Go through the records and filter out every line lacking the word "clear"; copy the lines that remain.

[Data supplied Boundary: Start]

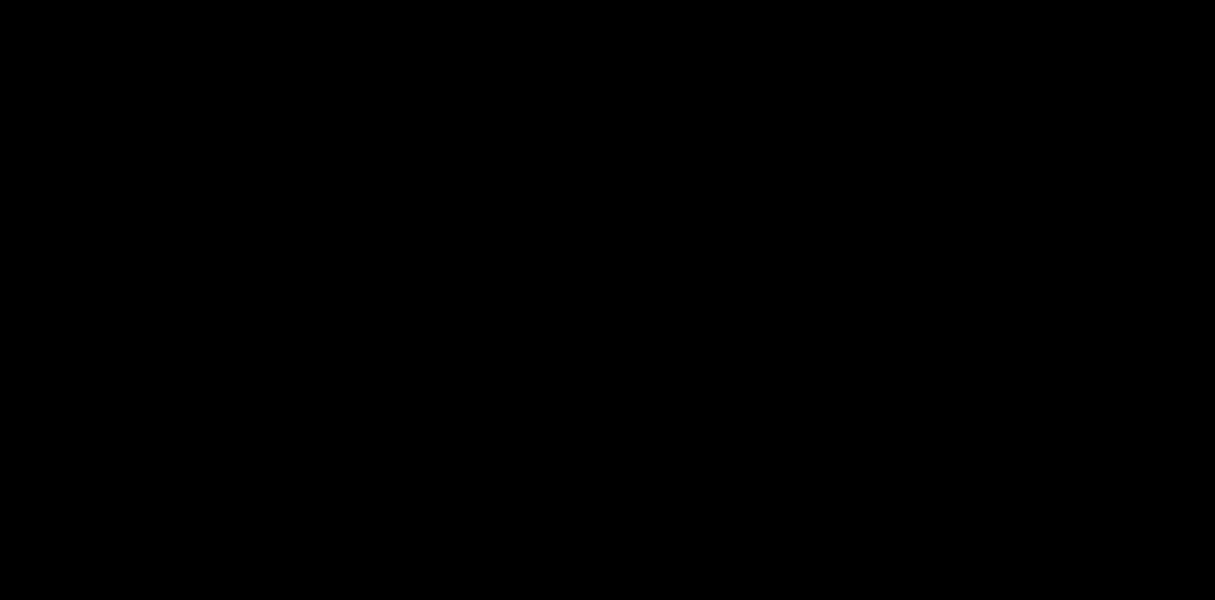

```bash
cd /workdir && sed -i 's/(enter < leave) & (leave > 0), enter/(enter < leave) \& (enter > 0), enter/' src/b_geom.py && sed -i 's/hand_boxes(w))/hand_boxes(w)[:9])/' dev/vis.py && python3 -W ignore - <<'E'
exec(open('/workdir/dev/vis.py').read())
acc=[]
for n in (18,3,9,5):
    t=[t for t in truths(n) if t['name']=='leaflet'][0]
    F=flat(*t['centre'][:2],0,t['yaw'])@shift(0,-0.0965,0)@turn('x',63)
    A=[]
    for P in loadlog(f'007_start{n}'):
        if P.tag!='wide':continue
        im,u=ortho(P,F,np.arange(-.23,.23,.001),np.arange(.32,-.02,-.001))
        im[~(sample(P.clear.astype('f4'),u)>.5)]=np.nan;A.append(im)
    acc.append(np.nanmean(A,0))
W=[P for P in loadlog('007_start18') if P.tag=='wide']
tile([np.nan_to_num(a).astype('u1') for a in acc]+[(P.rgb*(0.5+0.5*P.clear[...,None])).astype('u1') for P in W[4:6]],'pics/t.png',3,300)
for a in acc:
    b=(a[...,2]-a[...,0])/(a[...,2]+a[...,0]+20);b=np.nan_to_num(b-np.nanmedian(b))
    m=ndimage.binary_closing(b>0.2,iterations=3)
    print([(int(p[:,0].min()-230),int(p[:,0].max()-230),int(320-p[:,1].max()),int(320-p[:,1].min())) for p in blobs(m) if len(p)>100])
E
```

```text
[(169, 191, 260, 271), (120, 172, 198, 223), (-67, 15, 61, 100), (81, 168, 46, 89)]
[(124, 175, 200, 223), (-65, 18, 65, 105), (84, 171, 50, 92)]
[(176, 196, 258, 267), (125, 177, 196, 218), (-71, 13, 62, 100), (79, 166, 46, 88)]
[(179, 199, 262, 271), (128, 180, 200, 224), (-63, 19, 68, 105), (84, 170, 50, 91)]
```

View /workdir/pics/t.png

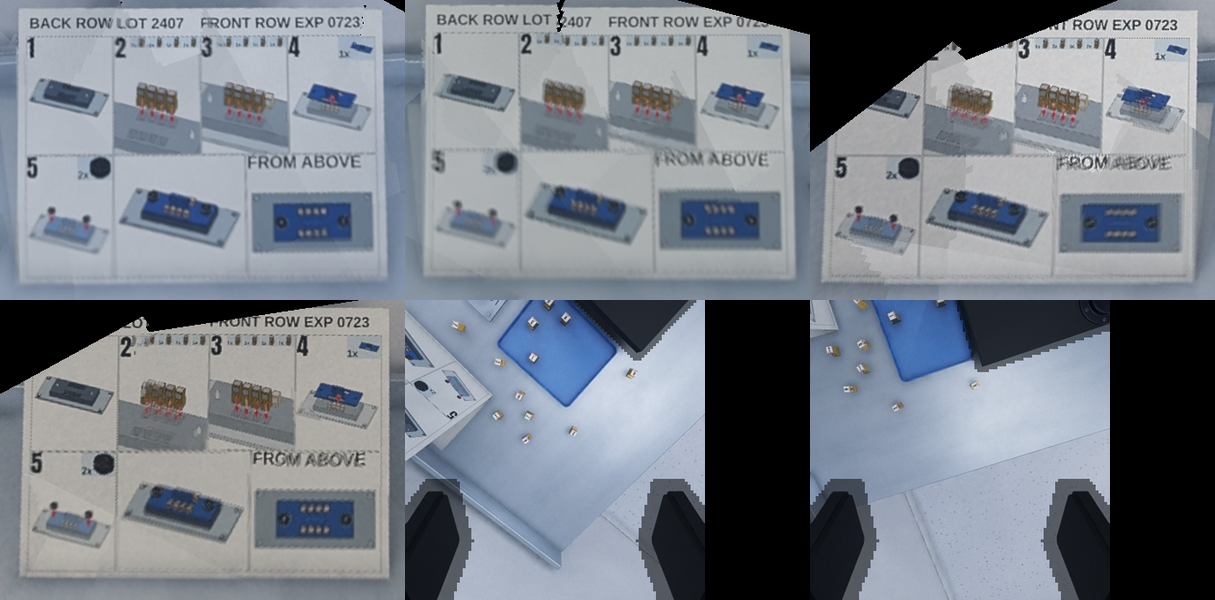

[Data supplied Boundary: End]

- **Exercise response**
        im[~(sample(P.clear.astype('f4'),u)>.5)]=np.nan;A.append(im)
tile([np.nan_to_num(a).astype('u1') for a in acc]+[(P.rgb*(0.5+0.5*P.clear[...,None])).astype('u1') for P in W[4:6]],'pics/t.png',3,300)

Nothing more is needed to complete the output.